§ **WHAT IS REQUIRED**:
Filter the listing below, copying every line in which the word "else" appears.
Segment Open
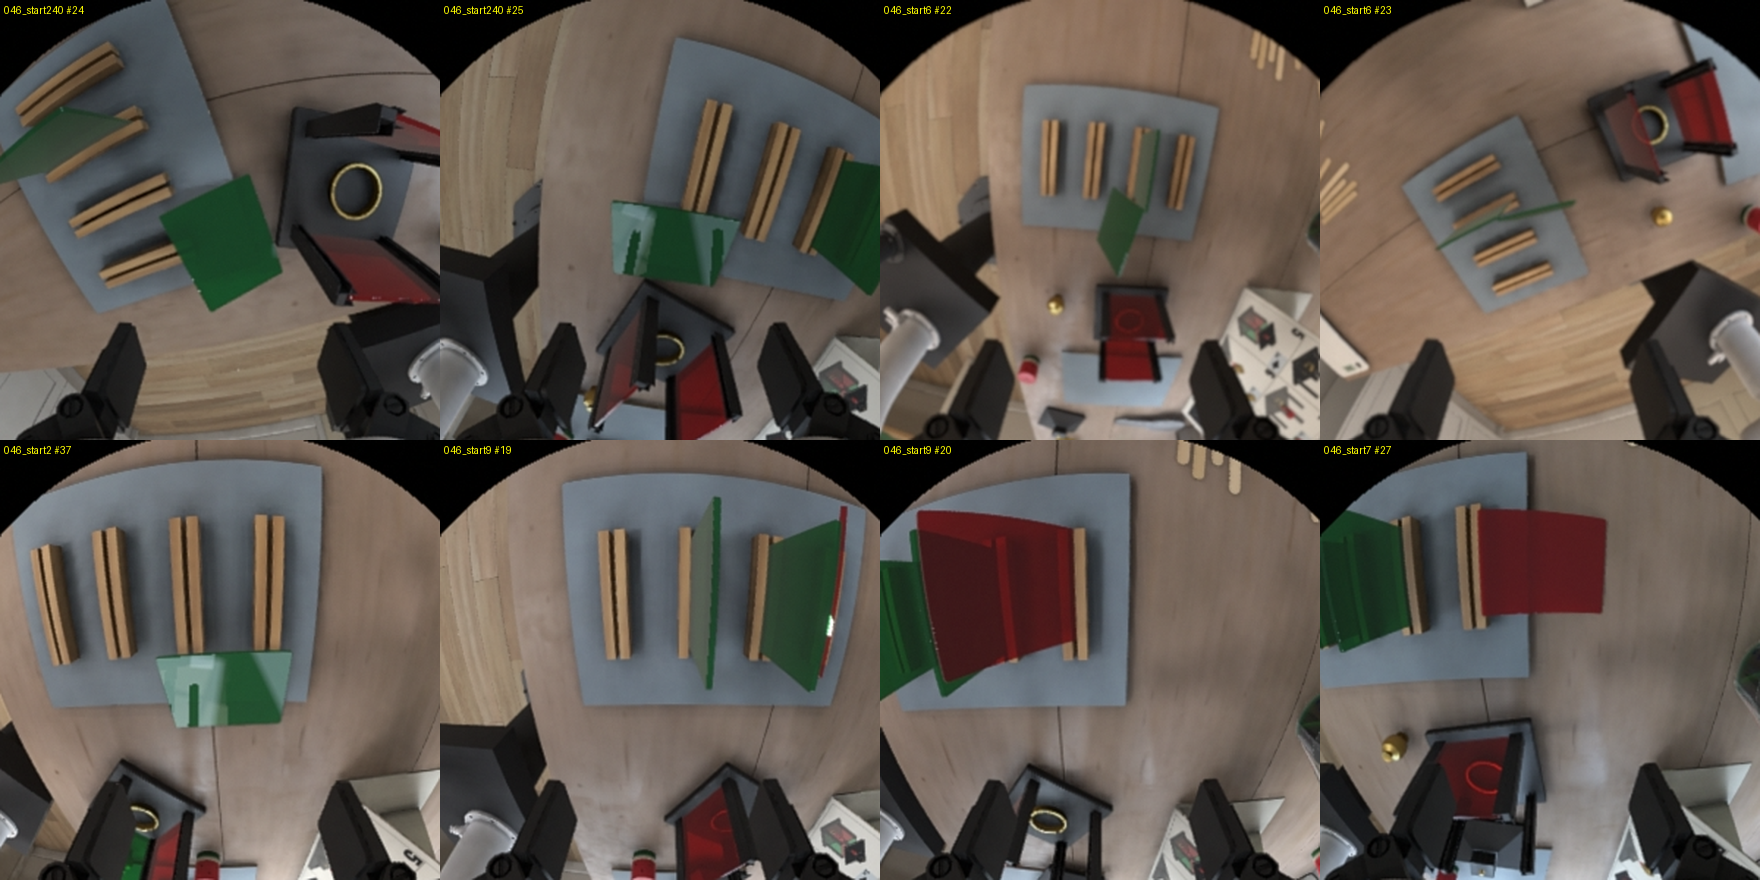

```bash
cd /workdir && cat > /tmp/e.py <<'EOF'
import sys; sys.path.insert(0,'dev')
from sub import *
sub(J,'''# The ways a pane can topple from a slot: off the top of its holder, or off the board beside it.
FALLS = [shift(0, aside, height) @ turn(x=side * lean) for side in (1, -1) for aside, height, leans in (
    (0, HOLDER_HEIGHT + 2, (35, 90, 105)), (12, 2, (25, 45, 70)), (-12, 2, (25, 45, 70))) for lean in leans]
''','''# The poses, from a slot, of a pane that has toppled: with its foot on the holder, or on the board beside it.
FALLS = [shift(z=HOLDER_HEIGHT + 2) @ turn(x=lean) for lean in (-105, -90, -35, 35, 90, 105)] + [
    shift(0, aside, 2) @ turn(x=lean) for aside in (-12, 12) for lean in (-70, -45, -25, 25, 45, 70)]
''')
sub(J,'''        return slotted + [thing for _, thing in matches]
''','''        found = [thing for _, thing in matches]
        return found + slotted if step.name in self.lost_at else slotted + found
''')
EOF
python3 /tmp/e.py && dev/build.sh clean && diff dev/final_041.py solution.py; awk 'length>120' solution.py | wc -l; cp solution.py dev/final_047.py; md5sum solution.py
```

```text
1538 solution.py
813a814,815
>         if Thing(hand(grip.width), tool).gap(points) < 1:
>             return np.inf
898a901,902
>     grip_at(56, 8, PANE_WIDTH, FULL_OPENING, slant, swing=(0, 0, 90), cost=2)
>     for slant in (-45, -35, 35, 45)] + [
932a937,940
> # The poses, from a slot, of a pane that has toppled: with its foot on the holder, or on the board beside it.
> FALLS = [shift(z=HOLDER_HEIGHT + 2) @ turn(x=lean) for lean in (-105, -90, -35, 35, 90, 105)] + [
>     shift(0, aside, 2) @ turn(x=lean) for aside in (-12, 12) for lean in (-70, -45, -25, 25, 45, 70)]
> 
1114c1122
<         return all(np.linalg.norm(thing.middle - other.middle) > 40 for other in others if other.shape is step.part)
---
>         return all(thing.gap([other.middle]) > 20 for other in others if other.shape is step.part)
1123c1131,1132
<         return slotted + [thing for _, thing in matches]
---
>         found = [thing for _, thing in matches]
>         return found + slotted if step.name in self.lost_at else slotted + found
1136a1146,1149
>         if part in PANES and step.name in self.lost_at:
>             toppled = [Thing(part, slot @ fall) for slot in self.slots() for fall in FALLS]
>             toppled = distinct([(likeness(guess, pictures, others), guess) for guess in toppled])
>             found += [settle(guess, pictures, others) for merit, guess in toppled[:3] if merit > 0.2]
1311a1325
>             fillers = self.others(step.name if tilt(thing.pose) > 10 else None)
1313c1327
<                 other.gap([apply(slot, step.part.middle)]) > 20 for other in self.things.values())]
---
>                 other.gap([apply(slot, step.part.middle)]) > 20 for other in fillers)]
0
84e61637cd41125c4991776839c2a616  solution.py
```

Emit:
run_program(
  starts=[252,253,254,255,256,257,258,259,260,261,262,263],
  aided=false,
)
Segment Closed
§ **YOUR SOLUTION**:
        return found + slotted if step.name in self.lost_at else slotted + found
>         return found + slotted if step.name in self.lost_at else slotted + found
>             fillers = self.others(step.name if tilt(thing.pose) > 10 else None)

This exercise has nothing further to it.